Saturday

July 13, 2024

Agribusiness Biweekly Insight Report – Standard Bank

Field Crops

South Africa’s agricultural GDP rebounded by 13.5% quarter-on-quarter (q/q) in the first quarter of 2024 (Q1-2024), following a decline of -2.4% q/q in Q4-2023. In Q1-2024, the agricultural sector was primarily supported by higher production volumes in horticulture and livestock, and better terms of trade in horticulture as well as in field crops. In Q1-2024, South Africa’s agricultural sector recorded a positive trade balance with a trade surplus of US$1.4 billion, this was an increase of 20% year-on-year (y/y). The trade surplus was a result of a decline in agricultural imports coupled with higher exported volumes and prices of agricultural commodities. The Crop Estimates Committee (CEC) revised its summer crop production estimates for the current 2024/25 marketing year (MY). From the previous forecast, total maize production was revised downwards by 0.6% to 13.31 million tons, representing a decline of 19% y/y. Soya bean was estimated at 1.78 million tons, down by 1.9% from the previous forecast, while sunflower seed production was ramped up by 5.6% to 649 250 tons. The groundnut forecast was trimmed by 0.95% to 54 440 tons, and dry beans were also revised downwards by 3.6% to 52 190 tons. Sorghum was increased by 1.8% to 95 830 tons from the previous estimate.

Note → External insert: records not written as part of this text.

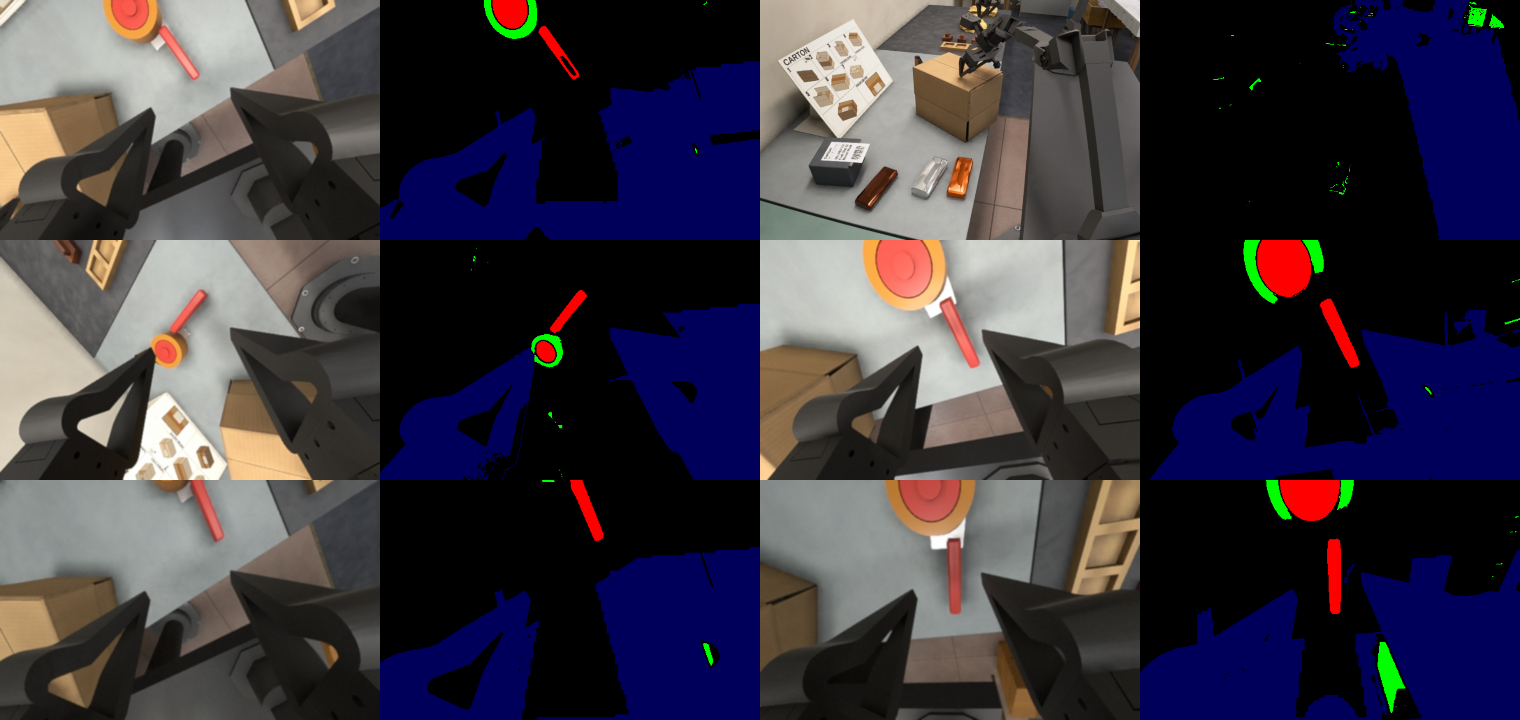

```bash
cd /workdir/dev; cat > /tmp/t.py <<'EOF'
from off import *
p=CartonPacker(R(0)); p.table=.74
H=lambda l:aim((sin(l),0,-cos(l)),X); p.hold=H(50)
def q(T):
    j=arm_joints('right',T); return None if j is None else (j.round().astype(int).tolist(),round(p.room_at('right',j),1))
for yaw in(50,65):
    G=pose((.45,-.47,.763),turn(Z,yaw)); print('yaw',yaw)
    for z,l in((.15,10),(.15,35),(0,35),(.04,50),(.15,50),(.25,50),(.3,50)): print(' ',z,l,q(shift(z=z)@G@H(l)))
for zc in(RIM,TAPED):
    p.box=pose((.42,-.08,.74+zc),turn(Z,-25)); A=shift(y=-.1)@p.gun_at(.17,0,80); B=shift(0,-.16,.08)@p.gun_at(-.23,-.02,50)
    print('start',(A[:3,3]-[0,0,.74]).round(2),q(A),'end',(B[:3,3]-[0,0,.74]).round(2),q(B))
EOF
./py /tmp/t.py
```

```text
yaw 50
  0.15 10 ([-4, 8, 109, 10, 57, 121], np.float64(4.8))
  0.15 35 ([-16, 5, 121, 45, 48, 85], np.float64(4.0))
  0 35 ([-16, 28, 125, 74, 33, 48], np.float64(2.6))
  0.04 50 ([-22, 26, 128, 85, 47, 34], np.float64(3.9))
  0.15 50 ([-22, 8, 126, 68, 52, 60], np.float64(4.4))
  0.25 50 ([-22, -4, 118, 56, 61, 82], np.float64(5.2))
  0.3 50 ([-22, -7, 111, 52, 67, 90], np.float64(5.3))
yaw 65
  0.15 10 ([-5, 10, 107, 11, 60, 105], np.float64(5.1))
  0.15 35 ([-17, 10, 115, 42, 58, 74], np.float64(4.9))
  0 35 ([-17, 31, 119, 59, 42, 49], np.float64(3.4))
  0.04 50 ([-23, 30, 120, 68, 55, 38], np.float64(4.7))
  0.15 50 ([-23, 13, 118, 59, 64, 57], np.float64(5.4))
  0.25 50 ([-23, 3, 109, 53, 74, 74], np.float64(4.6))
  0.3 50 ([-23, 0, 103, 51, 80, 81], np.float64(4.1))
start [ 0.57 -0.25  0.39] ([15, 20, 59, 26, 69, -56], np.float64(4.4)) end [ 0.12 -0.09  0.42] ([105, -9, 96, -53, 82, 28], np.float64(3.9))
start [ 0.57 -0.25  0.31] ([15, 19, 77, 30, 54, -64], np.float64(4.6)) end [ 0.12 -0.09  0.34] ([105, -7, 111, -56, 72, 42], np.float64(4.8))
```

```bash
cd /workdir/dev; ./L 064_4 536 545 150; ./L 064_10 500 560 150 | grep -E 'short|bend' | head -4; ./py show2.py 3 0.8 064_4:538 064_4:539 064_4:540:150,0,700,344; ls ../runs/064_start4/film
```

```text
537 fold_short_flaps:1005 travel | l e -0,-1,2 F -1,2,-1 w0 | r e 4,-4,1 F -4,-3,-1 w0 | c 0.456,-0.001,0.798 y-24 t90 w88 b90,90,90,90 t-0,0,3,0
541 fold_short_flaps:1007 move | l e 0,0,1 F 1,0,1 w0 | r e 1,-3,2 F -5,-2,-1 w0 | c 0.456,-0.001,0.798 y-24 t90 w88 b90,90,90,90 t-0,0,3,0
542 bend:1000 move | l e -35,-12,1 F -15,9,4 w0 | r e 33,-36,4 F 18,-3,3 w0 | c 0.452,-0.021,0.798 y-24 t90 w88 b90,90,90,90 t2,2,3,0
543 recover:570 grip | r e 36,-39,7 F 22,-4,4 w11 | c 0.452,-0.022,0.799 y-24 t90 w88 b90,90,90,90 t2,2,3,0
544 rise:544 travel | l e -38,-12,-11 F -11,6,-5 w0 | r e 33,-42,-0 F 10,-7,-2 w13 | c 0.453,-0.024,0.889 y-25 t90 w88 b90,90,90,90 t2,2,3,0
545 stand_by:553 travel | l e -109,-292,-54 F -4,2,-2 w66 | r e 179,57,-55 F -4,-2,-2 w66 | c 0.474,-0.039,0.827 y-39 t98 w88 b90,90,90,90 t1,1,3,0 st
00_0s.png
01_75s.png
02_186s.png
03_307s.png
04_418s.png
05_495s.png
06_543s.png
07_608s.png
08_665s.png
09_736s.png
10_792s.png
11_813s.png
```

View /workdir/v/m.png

Click here for the report: Field_Crops_Biweekly_Insights-Report.pdf (standardbank.co.za)

Livestock

Namibia recently lifted its ban on South African chicken imports following the outbreak of highly pathogenic avian influenza (HPAI) or bird flu in 2023. The outbreak took the domestic chicken industry by storm in 2023, and Namibia imposed an import ban on South African chicken in September 2023. The lifting of the ban is expected to provide a chance for the Namibian and South African poultry industries to work together to develop efficient biosecurity protocols and disease prevention measures. This comes after Namibia announced that the lifting of the ban would only be for chicken from biosecurity-certified chicken farms. The South African chicken industry is well organised, and it is known to have good biosecurity measures at the commercial level. Namibia is the largest export market (after Lesotho) of South African poultry products. Prior to the ban, Namibia was estimated to absorb close to 20% of South African chicken exports on average per annum. Namibia depends heavily on South African chicken imports as it is not self-sufficient in chicken production. This development is expected to boost local chicken prices which are currently under pressure.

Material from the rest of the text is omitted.